Pese a que la noche se resistía a dejar de ser noche, no tuvo más remedio que claudicar ante el incontenible empuje del alba, momento en que Clarisa, exhausta, le pidió al taxista que se dirigiera a las afueras de la ciudad. Necesitaba descansar.

-Ha hablado usted demasiado, y no se lo digo como reproche, porque ha sido un placer y un honor escucharla.

-No sé cuáles serán sus habilidades al volante, me supongo que serán muchas y buenas, pero lo que sí puedo asegurarle es que es usted un excelente escuchador, mucho mejor que mi querido Daniel. Lástima que la escucha, en la sociedad tan materialista en la que vivimos, no se demande como profesión. Se haría usted de oro.

-He sido un buen escuchador porque, como diría mi padre, la ocasión la pintan calva… Ya estamos en las afueras. ¿Dónde quiere que la deje, señora?

-Al final de la calle.

-¿Estará abierto a estas horas? –preguntó el taxista, taciturno. Sus sospechas se habían cumplido. La mujer iba al lugar que él, transformado en el otro Daniel, había imaginado.

-Me supongo que sí.

-Las floristerías seguro que no. Es demasiado pronto.

-No se preocupe, llevo las flores conmigo, aunque lo más probable es que estén todas marchitas.

-La flor de Clarisa, no. Doy fe de ello.

Cuando se apeó del vehículo, la anciana se aproximó a la ventanilla del conductor, y se empeñó en abonar el importe de la carrera.

-Se me ha estropeado el taxímetro. No puedo cobrarle nada.

-Usted no puede cobrarme nada, y a mí me apetece pagarle todo. Qué cosas pasan en la vida, Daniel.

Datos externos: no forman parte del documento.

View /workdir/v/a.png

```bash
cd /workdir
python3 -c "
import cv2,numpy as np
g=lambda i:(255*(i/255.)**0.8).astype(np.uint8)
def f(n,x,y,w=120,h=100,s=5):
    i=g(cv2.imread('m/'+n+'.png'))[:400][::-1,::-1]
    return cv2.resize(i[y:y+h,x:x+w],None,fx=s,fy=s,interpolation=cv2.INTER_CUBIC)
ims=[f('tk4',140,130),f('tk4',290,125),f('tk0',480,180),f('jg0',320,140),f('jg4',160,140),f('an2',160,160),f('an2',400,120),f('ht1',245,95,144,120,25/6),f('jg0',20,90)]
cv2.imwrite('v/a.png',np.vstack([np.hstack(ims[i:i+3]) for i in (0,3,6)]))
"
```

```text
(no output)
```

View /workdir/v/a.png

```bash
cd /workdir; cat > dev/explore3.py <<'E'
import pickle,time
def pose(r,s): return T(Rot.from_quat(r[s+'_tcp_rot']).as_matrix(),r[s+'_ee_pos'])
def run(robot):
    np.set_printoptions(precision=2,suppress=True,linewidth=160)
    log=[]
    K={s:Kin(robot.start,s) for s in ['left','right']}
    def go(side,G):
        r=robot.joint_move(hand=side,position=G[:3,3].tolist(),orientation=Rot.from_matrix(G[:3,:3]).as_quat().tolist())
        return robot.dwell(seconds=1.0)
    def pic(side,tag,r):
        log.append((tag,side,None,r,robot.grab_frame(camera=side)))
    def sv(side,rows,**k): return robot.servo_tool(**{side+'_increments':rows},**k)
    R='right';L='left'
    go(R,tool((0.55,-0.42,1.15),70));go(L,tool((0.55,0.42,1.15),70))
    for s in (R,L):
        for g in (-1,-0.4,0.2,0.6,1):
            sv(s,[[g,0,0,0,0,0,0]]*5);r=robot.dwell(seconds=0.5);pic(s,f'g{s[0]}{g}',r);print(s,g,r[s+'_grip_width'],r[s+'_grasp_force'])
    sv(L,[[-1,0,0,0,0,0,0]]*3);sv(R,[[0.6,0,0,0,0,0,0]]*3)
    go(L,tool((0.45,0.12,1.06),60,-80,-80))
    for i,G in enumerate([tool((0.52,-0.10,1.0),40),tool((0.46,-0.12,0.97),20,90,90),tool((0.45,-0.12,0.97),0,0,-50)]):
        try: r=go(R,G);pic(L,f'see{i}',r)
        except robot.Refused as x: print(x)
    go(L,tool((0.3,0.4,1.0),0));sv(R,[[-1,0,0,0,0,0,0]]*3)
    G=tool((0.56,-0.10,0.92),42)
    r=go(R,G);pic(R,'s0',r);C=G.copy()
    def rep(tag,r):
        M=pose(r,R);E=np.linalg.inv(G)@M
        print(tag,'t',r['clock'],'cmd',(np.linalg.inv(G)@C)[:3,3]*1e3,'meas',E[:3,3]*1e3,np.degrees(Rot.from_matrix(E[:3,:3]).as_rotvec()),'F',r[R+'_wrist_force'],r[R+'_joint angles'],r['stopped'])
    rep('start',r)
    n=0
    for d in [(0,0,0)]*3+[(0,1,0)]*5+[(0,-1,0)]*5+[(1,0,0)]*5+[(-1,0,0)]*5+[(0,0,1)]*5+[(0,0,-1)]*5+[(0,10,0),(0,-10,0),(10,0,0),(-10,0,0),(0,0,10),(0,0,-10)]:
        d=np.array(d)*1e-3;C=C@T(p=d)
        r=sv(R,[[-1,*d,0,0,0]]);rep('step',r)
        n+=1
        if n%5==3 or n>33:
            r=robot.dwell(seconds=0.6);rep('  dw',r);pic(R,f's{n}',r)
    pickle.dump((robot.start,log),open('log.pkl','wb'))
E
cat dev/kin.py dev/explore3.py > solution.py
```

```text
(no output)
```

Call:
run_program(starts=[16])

La mujer arrojó una cartera al asiento trasero del vehículo y, tras dedicarle al taxista su mejor sonrisa, la monumental, pronunció unas palabras que Daniel jamás olvidaría.

-Ahí queda eso.

-¿Se refiere a la cartera?

-A la cartera y a todo lo demás.

-¿Todo lo demás? ¿Dónde, señora Clarisa?

-Con usted. Haga con ello lo que crea conveniente.

Dicho lo cual, la mujer giró sobre sus talones y, apoyada en el bastón, despacio, muy despacio, se alejó del vehículo.

-Espere, Clarisa, se le olvida la maleta  –gritó el taxista saliendo del coche.

-No la he olvidado porque la he dejado a propósito. Forma parte de eso que queda con usted. Hasta siempre, Daniel.

Y Clarisa abrió la cancela del cementerio.

El taxista se quedó con eso que la anciana le dejó: la flor de Clarisa.